Ensuite je me suis dit: mais au fait, comment le type est-il certain que les dites familles sont vraiment dans le besoin, qu’elles ont vraiment déjà rogné sur toutes les autres dépenses et que ce ne sont pas des escrocs? Mais passons…

Ensuite je me suis demandé: peut-on vraiment mourir de soif en France en 2013? Probablement pas, encore que, dans certaines campagnes isolées…

Enfin j’ai pris un bon recul, disons 5 ou 6 fois le recul que je prend d’habitude, et encore dix pas de plus. Je me suis reposé la question de savoir quelle était la mission de l’entreprise dans ce cas précis. Sa mission est-elle d’aider les familles démunies? Est-elle d’enquêter chez les gens pour savoir s’ils sont honnêtes ou non? Est-elle de promouvoir une politique sociale des services de première nécessité? Est-elle de tolérer que chacun interprète à sa guise les règles? Ou est-elle, simplement, comme je le rappelle plus haut, de gagner de l’argent en respectant les lois?

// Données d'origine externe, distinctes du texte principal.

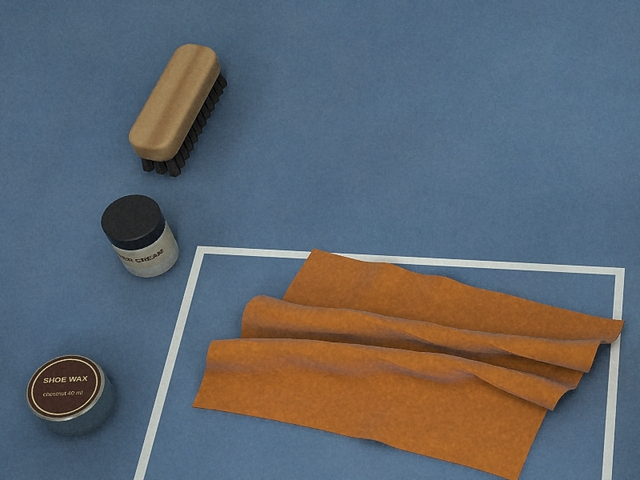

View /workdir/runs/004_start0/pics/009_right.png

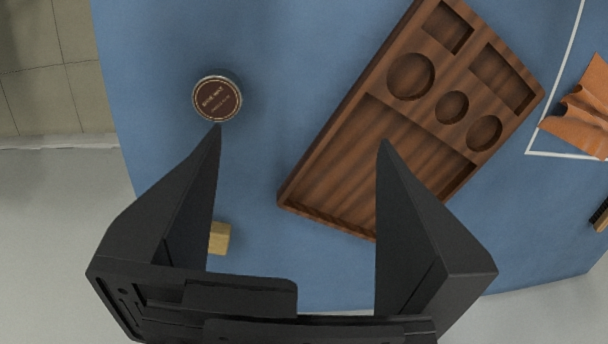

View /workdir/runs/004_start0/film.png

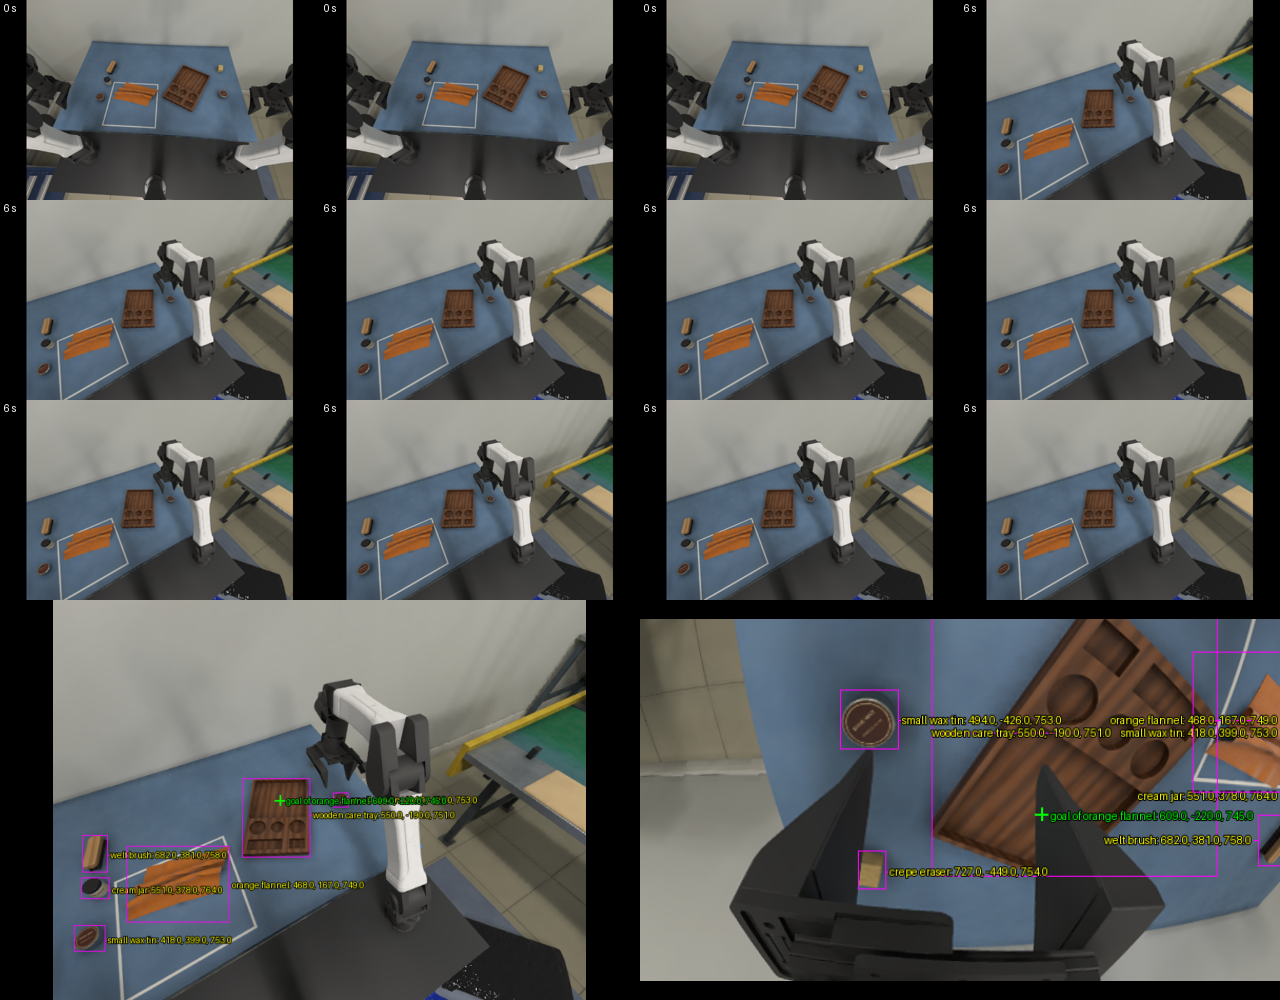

La presse a été unanime, surtout à bâbord, pour accuser la multinationale d’inhumanité. Mais est-on inhumain quand on joue en respectant les règles? Et si les règles sont inhumaines, à qui la fôte? Allons, j’attends une réponse!

Bref, je trouve cela particulièrement lâche, parce qu’une entreprise refuse de faire le « sale boulot » que l’état devrait faire, à savoir légiférer de façon responsable et claire sur l’accès à l’eau et l’éventuel maintien d’un service minimum pour des familles qui ne peuvent plus payer, qu’on se permette des lynchages médiatiques en règle. Je demande donc deux choses:

1°) Que le législateur prenne ses responsabilités afin que les entreprises ne soient pas perpétuellement mises devant des décisions impossibles et finalement « politiques » comme celle qu’a prise le responsable de secteur incriminé.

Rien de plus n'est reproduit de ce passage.